O problema é que muitas vezes as pessoas valorizam mais os bons momentos do que as pessoas que os proporcionaram, acabando por sentir falta de tempos que foram e não das pessoas, que se mantêm, quando se ausentam, porque nem as conheceram...

sábado, 12 de fevereiro de 2011

Logaritmo


"És ordinariamente como todos,
não de indecência,
mas de vulgaridade,
vestindo máscaras impróprias,
para os apelos das tuas entranhas.
Mas não de todo:

Vagueias pelas ruelas
sem nada ver,
a não ser que n'algo te espelhes:
adocicas a mente por momentos
e, novamente, abandonas a ideia de perceber.
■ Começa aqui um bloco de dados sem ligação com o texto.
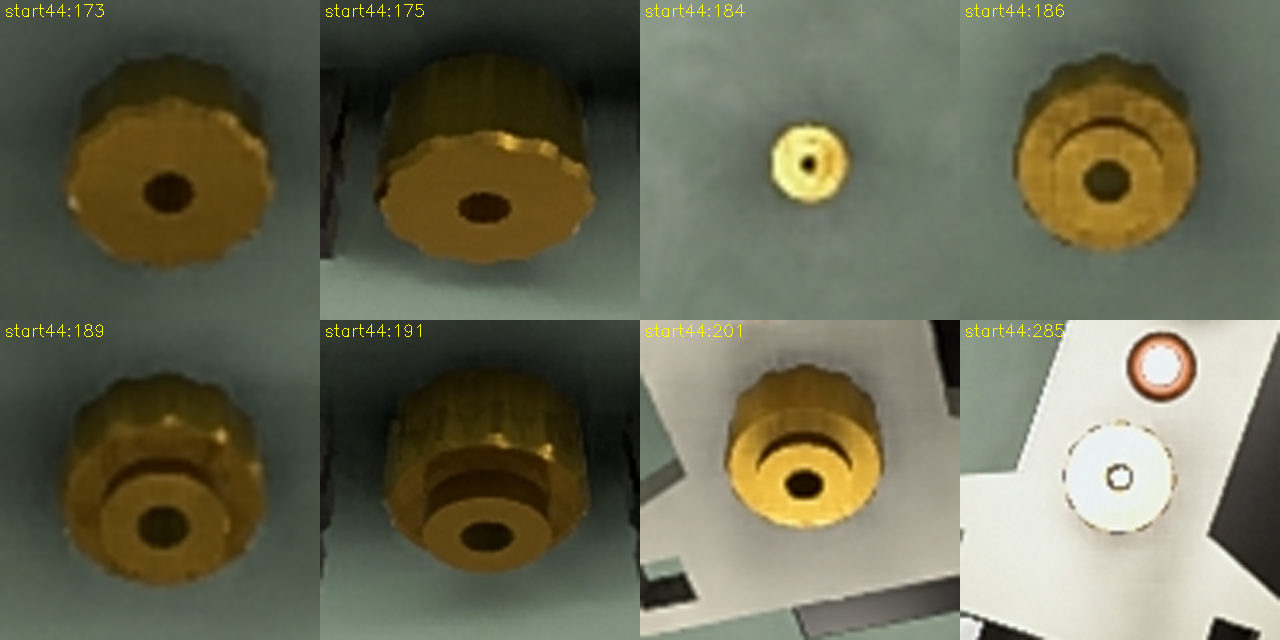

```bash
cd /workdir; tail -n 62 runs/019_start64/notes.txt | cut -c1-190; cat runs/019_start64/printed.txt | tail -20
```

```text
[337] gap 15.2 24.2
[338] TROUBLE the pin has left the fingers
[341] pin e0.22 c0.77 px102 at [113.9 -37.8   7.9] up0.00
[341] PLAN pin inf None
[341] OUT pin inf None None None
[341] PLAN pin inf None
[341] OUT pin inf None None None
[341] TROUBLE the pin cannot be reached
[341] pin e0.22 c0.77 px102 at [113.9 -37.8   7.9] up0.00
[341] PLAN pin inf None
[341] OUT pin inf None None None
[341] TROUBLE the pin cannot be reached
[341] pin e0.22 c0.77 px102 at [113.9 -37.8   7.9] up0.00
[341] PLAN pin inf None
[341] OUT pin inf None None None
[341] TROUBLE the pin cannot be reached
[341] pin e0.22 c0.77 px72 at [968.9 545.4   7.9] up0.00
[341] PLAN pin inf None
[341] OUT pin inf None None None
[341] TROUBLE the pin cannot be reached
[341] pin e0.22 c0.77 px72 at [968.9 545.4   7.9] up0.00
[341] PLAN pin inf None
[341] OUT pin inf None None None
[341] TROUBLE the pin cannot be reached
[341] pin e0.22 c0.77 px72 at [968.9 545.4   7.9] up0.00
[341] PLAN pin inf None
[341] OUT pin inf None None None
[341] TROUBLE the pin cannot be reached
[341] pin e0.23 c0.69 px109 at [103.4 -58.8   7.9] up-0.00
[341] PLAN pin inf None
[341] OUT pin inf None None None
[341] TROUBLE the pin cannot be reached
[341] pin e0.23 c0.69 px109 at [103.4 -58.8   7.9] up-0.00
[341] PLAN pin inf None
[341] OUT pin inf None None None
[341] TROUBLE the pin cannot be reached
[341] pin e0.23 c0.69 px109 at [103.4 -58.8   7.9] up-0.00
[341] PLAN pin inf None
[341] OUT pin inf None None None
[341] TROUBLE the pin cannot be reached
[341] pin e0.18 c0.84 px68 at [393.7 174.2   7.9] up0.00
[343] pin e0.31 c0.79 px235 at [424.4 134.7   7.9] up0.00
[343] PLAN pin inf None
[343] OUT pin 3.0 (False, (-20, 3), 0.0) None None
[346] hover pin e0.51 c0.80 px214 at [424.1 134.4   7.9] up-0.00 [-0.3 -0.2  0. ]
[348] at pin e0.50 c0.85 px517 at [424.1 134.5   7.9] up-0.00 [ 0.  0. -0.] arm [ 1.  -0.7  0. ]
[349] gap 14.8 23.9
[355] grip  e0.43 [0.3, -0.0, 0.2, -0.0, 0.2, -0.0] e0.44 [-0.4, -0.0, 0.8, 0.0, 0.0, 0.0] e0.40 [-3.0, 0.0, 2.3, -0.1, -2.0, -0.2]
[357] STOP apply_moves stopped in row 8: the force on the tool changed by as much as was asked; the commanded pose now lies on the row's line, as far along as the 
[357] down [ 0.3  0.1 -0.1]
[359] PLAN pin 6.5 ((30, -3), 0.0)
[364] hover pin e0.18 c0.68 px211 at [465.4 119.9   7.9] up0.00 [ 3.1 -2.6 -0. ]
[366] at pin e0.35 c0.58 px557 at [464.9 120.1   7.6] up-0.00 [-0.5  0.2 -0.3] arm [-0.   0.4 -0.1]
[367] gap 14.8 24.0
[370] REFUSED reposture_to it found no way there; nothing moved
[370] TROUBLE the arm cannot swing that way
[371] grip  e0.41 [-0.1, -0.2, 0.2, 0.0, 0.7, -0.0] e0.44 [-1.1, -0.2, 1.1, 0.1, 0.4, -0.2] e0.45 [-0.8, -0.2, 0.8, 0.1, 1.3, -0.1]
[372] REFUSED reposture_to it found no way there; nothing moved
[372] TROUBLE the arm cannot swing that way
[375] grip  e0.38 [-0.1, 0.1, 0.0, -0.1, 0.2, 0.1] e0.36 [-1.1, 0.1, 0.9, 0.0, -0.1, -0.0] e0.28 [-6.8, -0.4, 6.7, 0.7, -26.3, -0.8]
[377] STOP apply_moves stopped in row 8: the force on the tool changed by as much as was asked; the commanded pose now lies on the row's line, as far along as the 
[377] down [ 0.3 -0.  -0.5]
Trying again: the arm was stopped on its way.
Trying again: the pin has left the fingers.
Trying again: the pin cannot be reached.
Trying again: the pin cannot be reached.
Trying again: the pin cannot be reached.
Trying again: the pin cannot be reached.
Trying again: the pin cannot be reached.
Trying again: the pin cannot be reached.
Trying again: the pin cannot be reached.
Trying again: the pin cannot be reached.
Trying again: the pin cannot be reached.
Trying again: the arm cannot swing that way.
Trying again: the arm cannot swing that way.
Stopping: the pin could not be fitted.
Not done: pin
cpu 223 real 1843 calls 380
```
Recolhes-te num lirismo real,
que não o de alguém,
a não ser o mesmo que o meu,
e falas de aparentes esperanças
que nem sabes se queres realizar.

Inspiras memórias
num tempo parado
e deixas de expirar futuras lembranças
num tempo que corre...
Apenas sonhas.

Nesse mundo bravio
vedado de cautela
não haverá flores,
apenas a ideia de que há,
pois não entra semente que em ti renasça.

Vigarizas possibilidades,
de tamanhos sorrisos
e crias uma verdade única
a tua, a que reina,
a que não se entende.

Banes-te da sociedade comum,
não porque optes,
mas sabe-te bem
porque tens por onde pensar 
e por que te comportar diferente.

Fascina-me o teu mundo
onde o céu ainda não chegou
é quente e mágico, não é imundo
como aquele que para todos se criou.

Conheces a mentira e a desonestidade
mas os teus pensamentos
embelezam a verdade
que é a realidade. "
Flávia Abreu

terça-feira, 8 de fevereiro de 2011

Singular



"Onde eu moro não há ruas,
é um lugarejo quase esquecido.
À porta cumprimenta-se o sol,
ou o cinza do céu.
Só vem viajante de quando em vez
que, apenas um, dois dias fica...
É-lhes servido um banquete,
mas que o seu papo não consola.

Daqui vejo, não vislumbro.
É o meu maior impulso.
E percebo o que não devo...
ou devo, sei lá eu...
Porque se acredito,
o que acontecer será único;
se não acredito,
nunca será genuíno,
mas nunca uma espada me trespassará.
Não faço uma escolha
porque poderia trair-me
e apenas quero ser eu.
Não quero pensar no que devo ser.
Pensar afasta a simplicidade
e permite penetrar
nos recônditos da verdade
(que é a que se quer).

Por vezes sinto saudade,
de acreditar que os viajantes ficarão, 
do que tive,
do que não tive ou alguma vez terei,
e colido com o tempo
e caio num vazio onde me sento
desencontrando-me, então.

Viajo sem me mexer:
pelo infinito do que poderão ser
a lógica e o senso
e com as mesmas conclusões mato a meta;  
por felizes possibilidades impossíveis...
que me escorrem por entre os dedos
e visitam à noite enquanto durmo." Flávia Abreu

domingo, 16 de janeiro de 2011

mundo perdido




















"Pensa no inexistente,
no que não aconteceu.
Mesmo sendo persistente,
veio um anjo e a ideia comeu,
pois só a ideia por si descarnava.

Línguas boas sibilaram
mas a ideia ao coração se agarrava
e limpou-o de força em vão
enquanto o corpo destruiu.
Uma perfeita ilusão...
que a alma baniu!

Paixão em factos impulsivos
versus dignidade medida...
Competiram loucos gritos emotivos
com gritos do magno senso;
não houve vitória, apenas consenso.

E cada batalha foi dispensável:
um mundo desnorteou
e nele pariu-se uma frieza incomensurável.
O anjo tardou!
Terá de tecer novas asas ao seu protegido."